(前略)小四 亮太
ぼくのおとうさんは、ぼくの小さいときに死にました。それでも「とうちゃんは、どこかでぼくのすることを見とるんや」と、かあちゃんはいいます。(中略)
この間のばん、ぼくはしゅくだいをやっていると、かあちゃんが「亮太は勉強がすきになったでええな」といいました。「ちがう、ちがう」というと、「勉強きらいなもんはえらい人になれません」と、かあちゃんがいいました。「へえ、そんなら、おらの組では、健ちゃんがいちばん、えらいもんになるんかよ。なら、おら、えらいもんなんか、なりたかねえ」と口答えをしました。(中略)

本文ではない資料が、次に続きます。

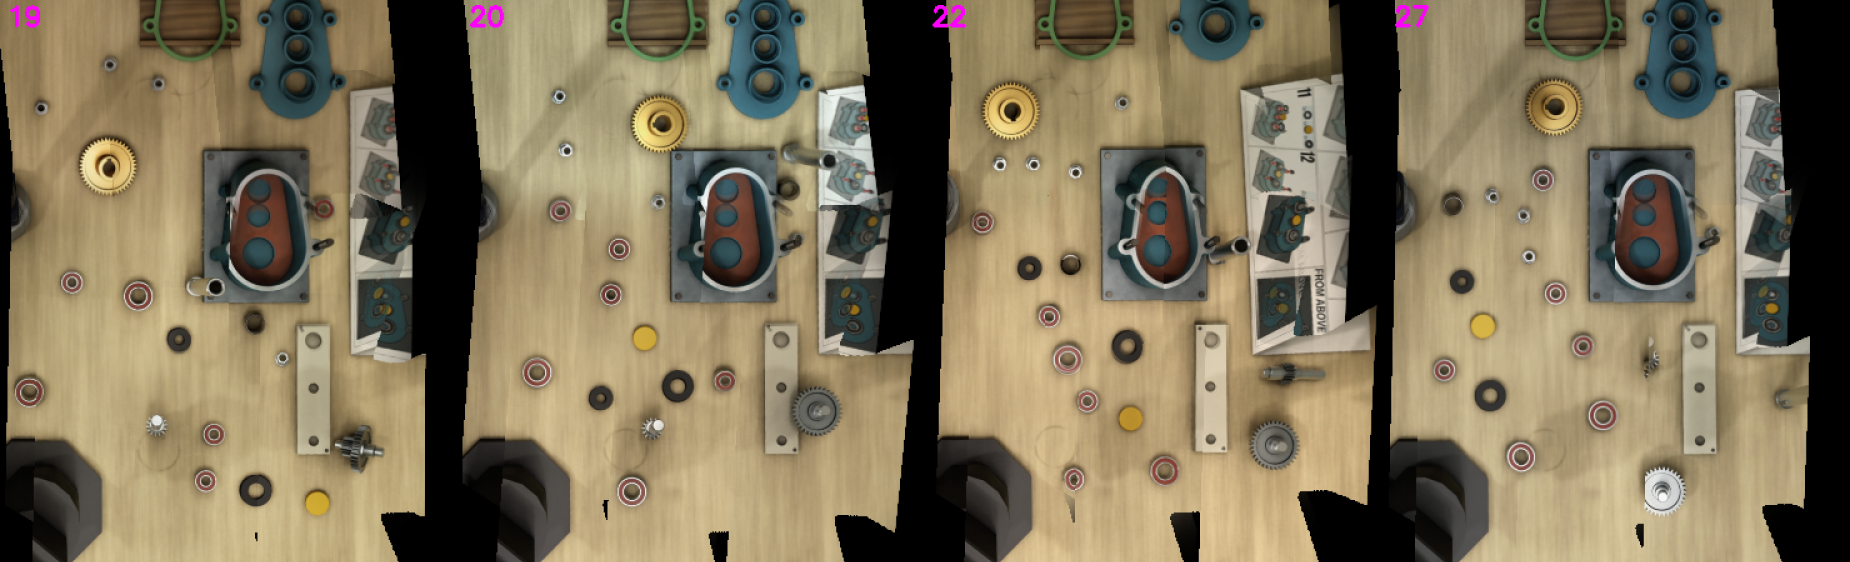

ぼくはかあちゃんのところへいって「かあちゃんたたいて」と、頭をだしました。すると、かあちゃんは「もう、ええから、勉強しな」といいました。「そんなら、とうちゃんのぶん、たたいて」といいました。そしたら「よし」といって、かあちゃんは、わらいながら、ぼくの頭を、一つ、コツンとたたきました。ぼくは、うれしくなって、また勉強をやりました。ぼくはかあちゃんが大すきです。
…亮太くんの中に、お母さんは、みごとに、お父さんを生かしていらっしゃいます。